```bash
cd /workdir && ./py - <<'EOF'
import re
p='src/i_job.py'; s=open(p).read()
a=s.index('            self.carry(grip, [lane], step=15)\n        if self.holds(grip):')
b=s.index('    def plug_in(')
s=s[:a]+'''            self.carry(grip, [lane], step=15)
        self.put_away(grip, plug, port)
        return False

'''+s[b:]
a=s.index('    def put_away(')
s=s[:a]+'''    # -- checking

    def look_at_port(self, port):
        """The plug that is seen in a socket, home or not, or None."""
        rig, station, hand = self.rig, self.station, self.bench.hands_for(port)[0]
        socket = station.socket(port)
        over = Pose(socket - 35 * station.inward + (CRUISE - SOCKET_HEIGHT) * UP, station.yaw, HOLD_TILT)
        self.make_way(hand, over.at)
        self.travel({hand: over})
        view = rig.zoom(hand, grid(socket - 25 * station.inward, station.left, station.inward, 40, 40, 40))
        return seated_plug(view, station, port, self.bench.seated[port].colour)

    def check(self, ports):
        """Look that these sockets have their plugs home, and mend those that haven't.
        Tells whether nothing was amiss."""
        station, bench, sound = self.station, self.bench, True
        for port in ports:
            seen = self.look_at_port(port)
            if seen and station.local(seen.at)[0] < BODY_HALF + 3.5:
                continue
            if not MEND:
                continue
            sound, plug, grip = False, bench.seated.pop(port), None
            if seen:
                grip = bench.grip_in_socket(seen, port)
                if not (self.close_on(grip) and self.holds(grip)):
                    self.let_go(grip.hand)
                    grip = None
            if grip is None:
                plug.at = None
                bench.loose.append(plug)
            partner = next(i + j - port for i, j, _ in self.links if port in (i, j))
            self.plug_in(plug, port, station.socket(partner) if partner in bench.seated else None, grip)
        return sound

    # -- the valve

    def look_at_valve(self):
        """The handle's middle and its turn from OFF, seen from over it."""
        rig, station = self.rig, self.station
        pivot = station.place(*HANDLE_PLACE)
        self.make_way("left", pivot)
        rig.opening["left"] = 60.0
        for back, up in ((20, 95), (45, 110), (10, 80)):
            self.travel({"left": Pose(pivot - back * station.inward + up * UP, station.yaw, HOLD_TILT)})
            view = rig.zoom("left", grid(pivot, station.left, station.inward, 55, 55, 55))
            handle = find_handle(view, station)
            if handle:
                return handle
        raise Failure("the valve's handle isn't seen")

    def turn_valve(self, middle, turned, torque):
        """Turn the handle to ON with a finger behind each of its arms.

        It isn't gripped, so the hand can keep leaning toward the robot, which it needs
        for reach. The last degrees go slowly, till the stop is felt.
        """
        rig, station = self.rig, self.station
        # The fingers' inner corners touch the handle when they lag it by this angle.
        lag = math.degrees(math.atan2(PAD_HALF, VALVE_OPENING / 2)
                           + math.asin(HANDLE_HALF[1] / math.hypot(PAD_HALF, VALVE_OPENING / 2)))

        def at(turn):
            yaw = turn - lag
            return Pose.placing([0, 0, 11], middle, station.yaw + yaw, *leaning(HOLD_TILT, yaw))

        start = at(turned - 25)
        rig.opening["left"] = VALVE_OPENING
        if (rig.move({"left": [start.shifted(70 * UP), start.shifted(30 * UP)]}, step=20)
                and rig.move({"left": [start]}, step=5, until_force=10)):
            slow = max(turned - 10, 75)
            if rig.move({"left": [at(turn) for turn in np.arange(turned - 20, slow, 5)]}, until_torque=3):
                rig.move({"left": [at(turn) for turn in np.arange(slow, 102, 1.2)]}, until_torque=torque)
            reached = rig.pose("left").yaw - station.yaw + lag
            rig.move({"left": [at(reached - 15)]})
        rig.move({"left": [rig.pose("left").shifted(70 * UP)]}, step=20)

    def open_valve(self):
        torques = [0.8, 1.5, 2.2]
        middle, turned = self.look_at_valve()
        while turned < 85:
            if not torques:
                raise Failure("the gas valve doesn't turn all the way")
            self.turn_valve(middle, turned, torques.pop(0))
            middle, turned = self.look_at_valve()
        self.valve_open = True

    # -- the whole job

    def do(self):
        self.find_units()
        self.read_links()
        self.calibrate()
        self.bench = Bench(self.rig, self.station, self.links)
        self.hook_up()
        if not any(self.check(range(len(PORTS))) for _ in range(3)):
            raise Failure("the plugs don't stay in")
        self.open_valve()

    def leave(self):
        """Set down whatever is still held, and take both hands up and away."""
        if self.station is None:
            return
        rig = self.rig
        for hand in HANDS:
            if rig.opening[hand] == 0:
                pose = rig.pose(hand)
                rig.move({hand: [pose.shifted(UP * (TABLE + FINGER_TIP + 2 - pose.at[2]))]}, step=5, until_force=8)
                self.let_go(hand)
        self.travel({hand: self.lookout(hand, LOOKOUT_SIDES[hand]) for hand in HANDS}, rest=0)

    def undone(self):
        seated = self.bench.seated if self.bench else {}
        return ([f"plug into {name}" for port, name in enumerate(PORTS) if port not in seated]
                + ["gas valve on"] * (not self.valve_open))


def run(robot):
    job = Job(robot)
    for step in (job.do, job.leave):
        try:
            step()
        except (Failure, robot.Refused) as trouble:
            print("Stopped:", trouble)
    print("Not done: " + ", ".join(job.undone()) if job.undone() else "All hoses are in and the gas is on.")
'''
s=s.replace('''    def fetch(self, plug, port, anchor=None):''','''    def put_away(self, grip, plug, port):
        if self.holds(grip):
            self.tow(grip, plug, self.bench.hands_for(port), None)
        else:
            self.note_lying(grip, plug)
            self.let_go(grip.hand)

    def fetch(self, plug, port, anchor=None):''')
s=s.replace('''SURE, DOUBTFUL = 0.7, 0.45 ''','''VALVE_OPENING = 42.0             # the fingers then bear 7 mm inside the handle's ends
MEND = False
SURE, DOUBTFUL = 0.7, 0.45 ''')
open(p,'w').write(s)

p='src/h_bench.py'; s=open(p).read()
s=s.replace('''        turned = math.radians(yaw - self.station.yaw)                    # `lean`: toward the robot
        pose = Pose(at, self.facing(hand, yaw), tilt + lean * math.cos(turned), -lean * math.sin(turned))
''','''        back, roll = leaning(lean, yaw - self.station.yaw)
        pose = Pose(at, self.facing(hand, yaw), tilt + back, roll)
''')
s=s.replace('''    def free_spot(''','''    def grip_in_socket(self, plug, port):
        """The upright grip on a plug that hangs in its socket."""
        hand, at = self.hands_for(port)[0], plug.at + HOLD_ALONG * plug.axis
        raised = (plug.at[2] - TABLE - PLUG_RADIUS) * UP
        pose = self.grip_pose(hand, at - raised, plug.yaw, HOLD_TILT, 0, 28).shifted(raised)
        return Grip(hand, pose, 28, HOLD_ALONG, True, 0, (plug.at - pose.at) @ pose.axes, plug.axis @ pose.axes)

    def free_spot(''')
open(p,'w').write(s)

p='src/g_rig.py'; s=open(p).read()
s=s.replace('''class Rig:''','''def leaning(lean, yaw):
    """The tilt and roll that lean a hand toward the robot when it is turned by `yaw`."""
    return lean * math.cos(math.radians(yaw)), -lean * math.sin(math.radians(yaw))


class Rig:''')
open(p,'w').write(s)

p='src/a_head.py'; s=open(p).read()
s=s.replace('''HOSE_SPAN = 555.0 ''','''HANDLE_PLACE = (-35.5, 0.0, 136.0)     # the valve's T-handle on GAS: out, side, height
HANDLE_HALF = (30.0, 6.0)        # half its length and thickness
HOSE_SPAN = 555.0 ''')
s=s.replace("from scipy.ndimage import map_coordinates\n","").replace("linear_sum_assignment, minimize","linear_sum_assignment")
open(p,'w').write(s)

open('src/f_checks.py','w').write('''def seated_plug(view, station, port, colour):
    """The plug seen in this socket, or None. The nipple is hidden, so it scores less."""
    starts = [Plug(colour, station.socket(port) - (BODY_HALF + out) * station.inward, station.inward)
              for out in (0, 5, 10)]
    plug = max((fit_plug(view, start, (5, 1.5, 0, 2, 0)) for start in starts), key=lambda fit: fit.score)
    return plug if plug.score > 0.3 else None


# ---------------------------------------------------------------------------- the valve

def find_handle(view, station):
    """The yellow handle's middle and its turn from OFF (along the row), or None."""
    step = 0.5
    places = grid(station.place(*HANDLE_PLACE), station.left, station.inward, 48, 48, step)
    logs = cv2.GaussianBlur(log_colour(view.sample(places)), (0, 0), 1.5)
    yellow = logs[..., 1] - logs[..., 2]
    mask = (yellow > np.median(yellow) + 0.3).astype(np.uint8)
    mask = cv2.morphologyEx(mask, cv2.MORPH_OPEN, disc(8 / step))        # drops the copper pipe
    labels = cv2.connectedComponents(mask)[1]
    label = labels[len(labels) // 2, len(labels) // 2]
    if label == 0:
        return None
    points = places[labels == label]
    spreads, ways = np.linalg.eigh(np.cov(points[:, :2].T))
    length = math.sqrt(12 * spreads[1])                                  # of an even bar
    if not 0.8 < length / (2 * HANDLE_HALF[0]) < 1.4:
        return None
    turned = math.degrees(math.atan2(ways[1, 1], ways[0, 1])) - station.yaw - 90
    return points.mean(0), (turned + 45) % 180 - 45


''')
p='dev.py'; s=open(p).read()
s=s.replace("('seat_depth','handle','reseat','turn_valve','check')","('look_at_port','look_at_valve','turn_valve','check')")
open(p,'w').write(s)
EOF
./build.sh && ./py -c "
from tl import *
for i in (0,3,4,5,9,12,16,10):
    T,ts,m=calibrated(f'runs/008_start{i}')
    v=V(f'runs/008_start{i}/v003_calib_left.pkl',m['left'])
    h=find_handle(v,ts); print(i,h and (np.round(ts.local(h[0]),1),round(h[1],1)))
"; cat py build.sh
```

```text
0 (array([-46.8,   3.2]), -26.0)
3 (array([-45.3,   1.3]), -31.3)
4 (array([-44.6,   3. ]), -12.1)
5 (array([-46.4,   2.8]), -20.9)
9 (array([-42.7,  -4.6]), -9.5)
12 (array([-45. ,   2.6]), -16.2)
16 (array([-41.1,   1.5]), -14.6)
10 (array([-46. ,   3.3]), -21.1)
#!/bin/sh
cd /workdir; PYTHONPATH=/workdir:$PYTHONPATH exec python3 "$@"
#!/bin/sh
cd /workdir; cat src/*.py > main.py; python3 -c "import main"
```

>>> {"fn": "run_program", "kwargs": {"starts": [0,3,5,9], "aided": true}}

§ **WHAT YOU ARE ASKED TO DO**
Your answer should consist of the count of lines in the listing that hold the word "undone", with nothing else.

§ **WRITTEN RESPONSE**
2